Profiting from criminalizing business
Andrew Weissmann, the former head of the Enron Task Force who stepped down last year at the conclusion of the Task Force’s disastrous Enron Broadband trial, is joining the New York office of law firm Jenner & Block where he will specialize on internal corporate compliance and investigations, including representation before the Justice Department, the Securities and Exchange Commission, and state and local authorities. Peter Lattman — whose WSJ Law Blog has quickly become one of my daily reads –comments on Weissmann’s hiring in the context of the New York legal scene here.
Meanwhile, as a result of Weissmann’s dubious prosecutions while leading the Task Force, four Merrill Lynch executives have unjustly had their careers destroyed and their personal freedom lost, and thousands of employees around the country lost their jobs as an American accounting icon was improperly prosecuted out of business.
That’s not the typical resumÈ that one would think would land a partnership at a prestigious law firm.
The pawn in the Milberg, Weiss game
This fascinating Rhonda Rundle W$J article profiles Southern California attorney Seymour Lazar, who was indicted last year for supposedly taking illegal kickbacks from Milberg Weiss Bershad & Schulman, the former law firm of securities fraud plaintiffs lawyers, William Lerach and Melvin I. Weiss. Earlier posts on the investigation into Milberg Weiss are here.
The 78 year-old Lazar — who Peter Lattman characterizes as “one classic dude” — is in poor health and may not even make it through his criminal trial that is slated to begin later this year, but he is well enough to make the clearest statement to date of the government’s theory of the case against Milberg, Weiss:
During the recent discussion at his home, Mr. Lazar denied he had conflicts of interest or that the payments were illegal.

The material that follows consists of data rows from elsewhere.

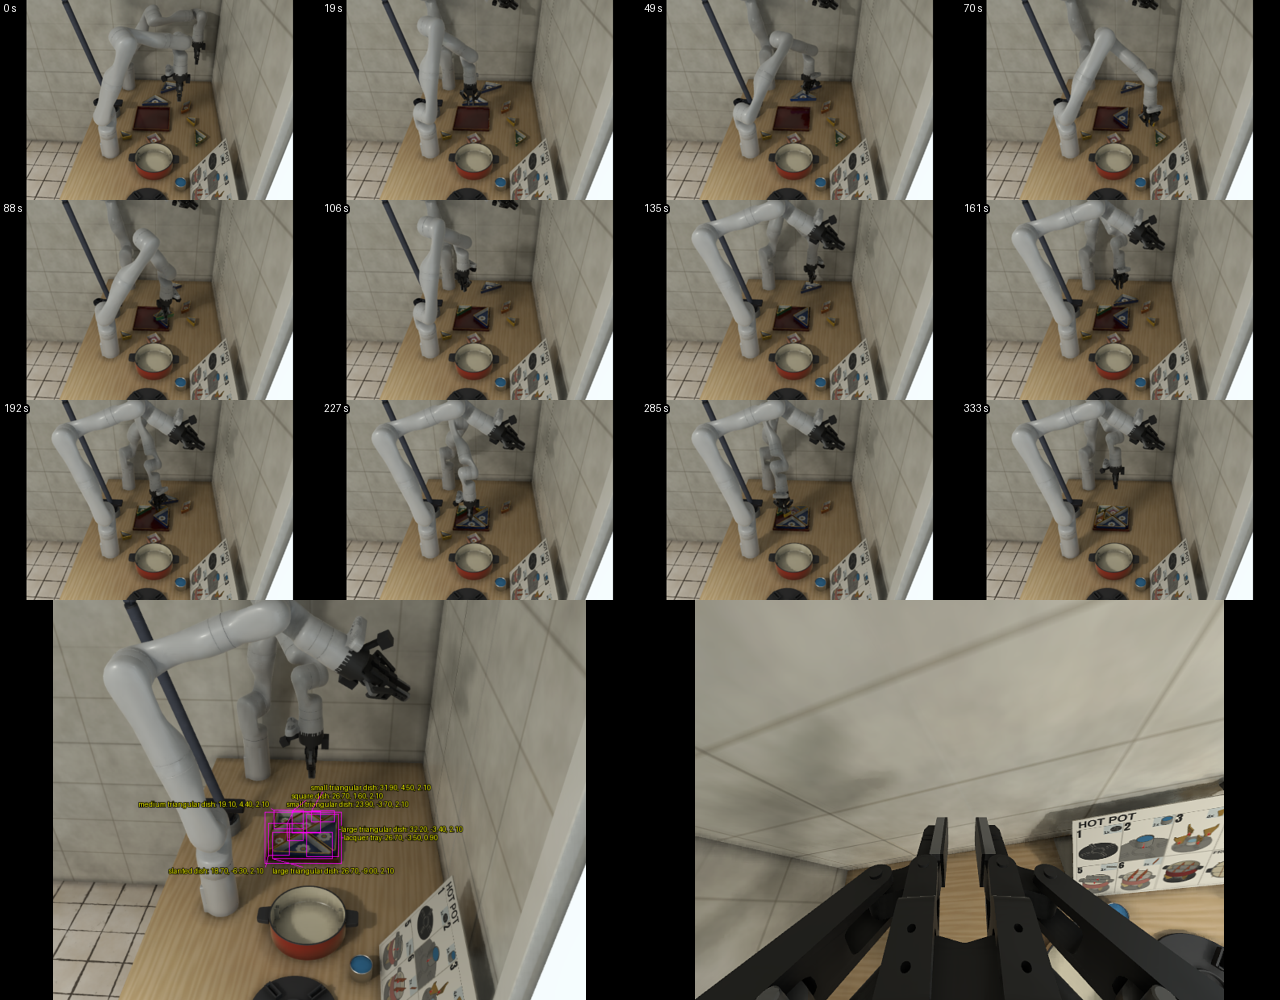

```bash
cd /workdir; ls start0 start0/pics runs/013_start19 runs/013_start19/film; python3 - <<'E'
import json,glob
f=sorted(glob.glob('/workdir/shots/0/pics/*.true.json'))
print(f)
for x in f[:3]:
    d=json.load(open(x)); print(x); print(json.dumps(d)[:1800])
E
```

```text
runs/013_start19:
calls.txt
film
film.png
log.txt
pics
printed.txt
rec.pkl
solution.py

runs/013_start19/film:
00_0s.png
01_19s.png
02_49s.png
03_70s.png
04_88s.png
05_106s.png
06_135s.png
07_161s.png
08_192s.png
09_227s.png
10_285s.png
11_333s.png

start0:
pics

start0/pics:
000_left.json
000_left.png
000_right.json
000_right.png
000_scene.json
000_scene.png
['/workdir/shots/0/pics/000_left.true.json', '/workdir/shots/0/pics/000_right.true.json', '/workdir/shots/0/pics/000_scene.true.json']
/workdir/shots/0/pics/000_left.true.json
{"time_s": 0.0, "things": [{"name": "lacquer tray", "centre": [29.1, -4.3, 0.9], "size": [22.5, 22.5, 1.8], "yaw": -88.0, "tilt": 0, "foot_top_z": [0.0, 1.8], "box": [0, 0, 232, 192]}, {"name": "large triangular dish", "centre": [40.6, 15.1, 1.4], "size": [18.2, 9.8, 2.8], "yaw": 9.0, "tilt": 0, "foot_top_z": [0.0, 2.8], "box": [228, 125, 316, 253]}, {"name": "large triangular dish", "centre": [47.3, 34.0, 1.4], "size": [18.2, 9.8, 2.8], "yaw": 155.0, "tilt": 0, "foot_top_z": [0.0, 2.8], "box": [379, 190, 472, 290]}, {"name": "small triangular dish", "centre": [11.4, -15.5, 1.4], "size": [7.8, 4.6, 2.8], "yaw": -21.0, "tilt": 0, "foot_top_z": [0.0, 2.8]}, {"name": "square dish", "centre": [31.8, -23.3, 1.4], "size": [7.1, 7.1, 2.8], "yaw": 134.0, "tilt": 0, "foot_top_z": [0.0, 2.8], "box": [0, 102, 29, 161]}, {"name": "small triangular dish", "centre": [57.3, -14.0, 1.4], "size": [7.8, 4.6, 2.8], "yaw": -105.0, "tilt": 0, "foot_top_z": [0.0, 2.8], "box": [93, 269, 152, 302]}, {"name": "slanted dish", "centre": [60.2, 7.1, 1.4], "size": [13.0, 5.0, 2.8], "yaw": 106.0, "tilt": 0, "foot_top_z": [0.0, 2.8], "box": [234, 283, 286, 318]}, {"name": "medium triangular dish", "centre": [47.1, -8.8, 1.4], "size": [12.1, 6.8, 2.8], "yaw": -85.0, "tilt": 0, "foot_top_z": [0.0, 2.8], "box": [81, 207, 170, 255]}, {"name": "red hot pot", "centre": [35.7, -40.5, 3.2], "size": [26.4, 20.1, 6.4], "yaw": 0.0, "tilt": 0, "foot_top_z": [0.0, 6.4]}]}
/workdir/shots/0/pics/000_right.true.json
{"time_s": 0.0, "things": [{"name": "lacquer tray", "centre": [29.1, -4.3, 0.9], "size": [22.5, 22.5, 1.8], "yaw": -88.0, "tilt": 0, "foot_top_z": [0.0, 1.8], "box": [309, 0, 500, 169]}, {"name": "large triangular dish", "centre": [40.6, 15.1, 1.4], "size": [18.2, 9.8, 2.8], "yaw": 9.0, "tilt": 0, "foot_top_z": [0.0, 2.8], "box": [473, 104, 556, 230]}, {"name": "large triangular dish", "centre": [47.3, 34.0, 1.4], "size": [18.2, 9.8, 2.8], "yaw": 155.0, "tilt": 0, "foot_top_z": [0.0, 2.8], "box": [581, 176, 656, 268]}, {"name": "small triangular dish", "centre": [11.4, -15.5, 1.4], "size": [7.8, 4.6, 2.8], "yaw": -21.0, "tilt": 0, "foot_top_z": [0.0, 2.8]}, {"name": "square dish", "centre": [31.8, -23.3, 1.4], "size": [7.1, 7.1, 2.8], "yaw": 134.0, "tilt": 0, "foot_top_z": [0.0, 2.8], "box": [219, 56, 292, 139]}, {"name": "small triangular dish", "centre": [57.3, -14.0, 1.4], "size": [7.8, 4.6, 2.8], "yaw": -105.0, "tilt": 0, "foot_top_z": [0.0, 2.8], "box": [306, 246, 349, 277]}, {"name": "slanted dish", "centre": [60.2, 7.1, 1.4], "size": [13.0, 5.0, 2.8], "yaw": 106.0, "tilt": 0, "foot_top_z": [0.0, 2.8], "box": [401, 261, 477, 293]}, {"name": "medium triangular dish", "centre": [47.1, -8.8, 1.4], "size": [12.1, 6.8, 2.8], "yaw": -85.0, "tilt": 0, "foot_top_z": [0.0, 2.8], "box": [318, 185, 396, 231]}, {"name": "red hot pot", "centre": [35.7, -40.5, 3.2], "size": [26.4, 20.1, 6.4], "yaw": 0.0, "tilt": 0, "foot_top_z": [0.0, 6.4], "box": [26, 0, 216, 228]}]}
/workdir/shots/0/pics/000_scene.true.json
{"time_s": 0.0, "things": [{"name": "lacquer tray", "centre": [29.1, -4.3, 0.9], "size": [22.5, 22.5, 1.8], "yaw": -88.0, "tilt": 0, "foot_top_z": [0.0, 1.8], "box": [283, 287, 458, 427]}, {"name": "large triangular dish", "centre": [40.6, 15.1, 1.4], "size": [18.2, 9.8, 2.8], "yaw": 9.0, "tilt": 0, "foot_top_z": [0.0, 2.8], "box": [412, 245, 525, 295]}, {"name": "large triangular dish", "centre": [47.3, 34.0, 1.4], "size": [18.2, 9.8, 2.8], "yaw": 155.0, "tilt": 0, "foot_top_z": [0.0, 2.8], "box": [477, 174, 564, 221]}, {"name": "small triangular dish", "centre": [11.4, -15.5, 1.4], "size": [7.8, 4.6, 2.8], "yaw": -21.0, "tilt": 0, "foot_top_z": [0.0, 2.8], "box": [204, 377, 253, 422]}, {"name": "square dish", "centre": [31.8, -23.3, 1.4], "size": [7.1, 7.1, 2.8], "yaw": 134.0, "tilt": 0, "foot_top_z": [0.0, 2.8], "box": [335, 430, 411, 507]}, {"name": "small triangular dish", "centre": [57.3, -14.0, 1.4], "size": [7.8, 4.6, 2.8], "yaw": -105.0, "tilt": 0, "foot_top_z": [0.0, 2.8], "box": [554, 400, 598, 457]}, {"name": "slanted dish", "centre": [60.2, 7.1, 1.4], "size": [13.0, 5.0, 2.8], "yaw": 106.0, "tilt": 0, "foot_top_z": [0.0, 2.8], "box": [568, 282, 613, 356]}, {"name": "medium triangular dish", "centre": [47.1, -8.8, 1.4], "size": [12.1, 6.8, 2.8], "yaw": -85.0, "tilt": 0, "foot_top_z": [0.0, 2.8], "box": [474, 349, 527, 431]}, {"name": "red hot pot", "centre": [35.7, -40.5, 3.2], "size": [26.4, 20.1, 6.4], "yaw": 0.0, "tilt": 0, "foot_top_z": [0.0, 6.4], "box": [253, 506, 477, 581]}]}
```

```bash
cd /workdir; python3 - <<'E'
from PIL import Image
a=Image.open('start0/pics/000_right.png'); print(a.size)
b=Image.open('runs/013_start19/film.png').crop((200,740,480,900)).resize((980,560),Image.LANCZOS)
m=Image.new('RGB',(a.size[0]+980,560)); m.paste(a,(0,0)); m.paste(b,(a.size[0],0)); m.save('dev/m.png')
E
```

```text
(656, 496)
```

He said he had taken litigation “ideas” to Milberg Weiss, which paid referral fees to his lawyers, including Mr. Selzer’s firm. Those lawyers in turn allocated some of the fees to pay Mr. Lazar’s personal bills from real-estate lawyers, appraisers and other professionals, he said. It’s not unusual for lawyers to pay referral fees and Mr. Lazar said he had no reason to think the arrangement was improper. Milberg Weiss “gave me part of their fees after the court set the fees and after they got paid,” he said. The fees amounted to 5% to 10% of Milberg Weiss’s compensation on some, but not all cases, he said. The payments, he maintained, didn’t reduce recoveries for other members of the class.
Lawyers for Milberg Weiss say Mr. Lazar wasn’t paid to be a plaintiff. Referral fees, they say, are lawful.
If this is all the government has, then my sense is that the government has a very difficult case against the Milberg Weiss lawyers. Not only are many of the alleged overt acts far beyond the applicable statute of limitations (prosecutors will probably try to bootstrap those acts through a conspiracy charge), proving that referral fees paid to law firms were really disguised kickbacks for Mr. Lazar will be problematic, to say the least. Prosecutors will have to establish that presumably legal referral fees were used to pay Mr. Lazar undisclosed and illegal payments for serving as a class representative. In short, the government’s theory of criminal liability against the Milberg Weiss lawyers is based on an undisclosed oral side deal. Sound familiar?
By the way, it’s with more than a touch of irony that Mr. Lerach is now the target of an investigation that is strikingly similar to the prosecution of agency costs that Mr. Lerach and his new firm are wildly profiting from in connection with the Enron class action securities fraud case. So it goes in the wacky world of criminalizing agency costs.